Seichan nodded. “And such a revolution did not pass by Marco. According to historical records, he translated a French copy of his book into his native language. For his countrymen to appreciate. But in the process, he made one secret copy for himself. In that one book, he finally related what befell the Khan’s fleet. Wrote that last story.”
“Impossible,” Vigor mumbled. “How would such a book have remained hidden for so long? Where has it been?”
“At first, at the Polos’ family estate. Then eventually in a place more secure.” Seichan stared at Vigor.
“You can’t mean—”
“The Polos were sent abroad by order of Pope Gregory. There are some who claim that Marco’s father and uncle were the first Vatican spies, sent as double agents into China to scout the strength of the Mongol forces.
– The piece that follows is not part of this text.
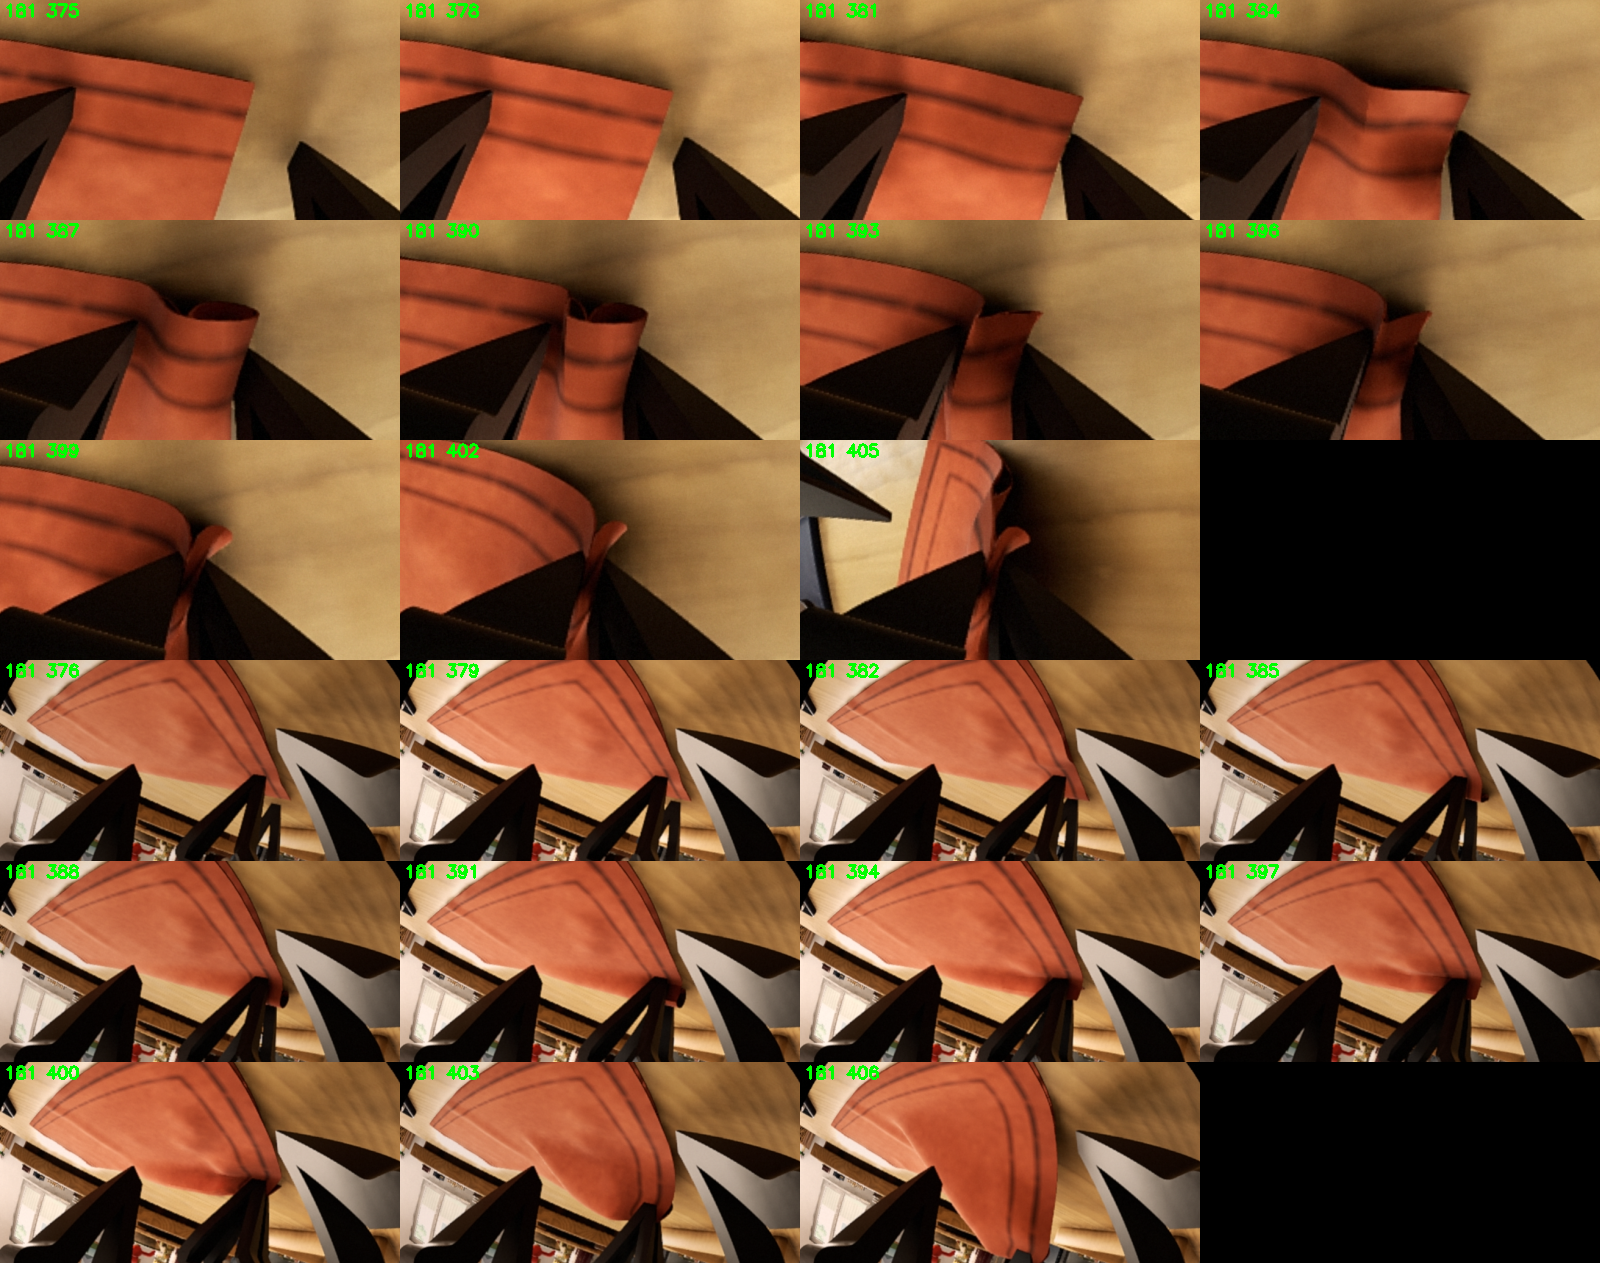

The veritable founders of the agency you once served, Monsignor Verona.”
Vigor sank back into his seat, retreating into his own thoughts. “The secret diary was hidden in the archives,” he mumbled.
“Buried away, unregistered. Just another edition of Marco’s book to all outside eyes. It would take a thorough reading to realize that there was an extra chapter woven near the end of the book.”
“And the Guild got ahold of this edition?” Gray asked. “Learned something important.”
Seichan nodded.
Gray frowned. “But how did the Guild get their hands on this secret text in the first place?”
Taking off her sunglasses, Seichan stared him full in the face, accusing, angry.
“You gave it to them, Gray.”
Vigor read the shock in the commander’s face.
“What the hell are you talking about?” Gray asked.
Vigor also noted the steel flash of satisfaction in the emerald eyes of the Guild assassin. She seemed to gain a measure of enjoyment in taunting them. Still, he also noted the thinness of her face, the bit of pallor to her cheeks. She was scared.
“We’re all to blame,” Seichan said, nodding also to Vigor.
Vigor kept his reaction placid, not playing this game. He was too old for his blood to be so easily stirred. Besides, he already understood.
“The Dragon Court’s symbol,” Vigor said. “You painted it on the floor. I thought it was meant as a warning to me, a call to investigate the angelic inscription.”
Seichan nodded, leaning back. She read the understanding in his eyes.
“But it was more,” he continued. He remembered the man who formerly filled his seat at the Vatican Archives: Dr. Alberto Menardi, a traitor who secretly worked for the Royal Dragon Court. The man had pilfered many key texts from the archives during his tenure, stole them away to a private library in a castle in Switzerland. Gray, Seichan, and Vigor had been instrumental in exposing the man, destroying the sect of the Dragon Court. The castle ended up being bequeathed to the Verona household, a cursed estate with a long bloody history.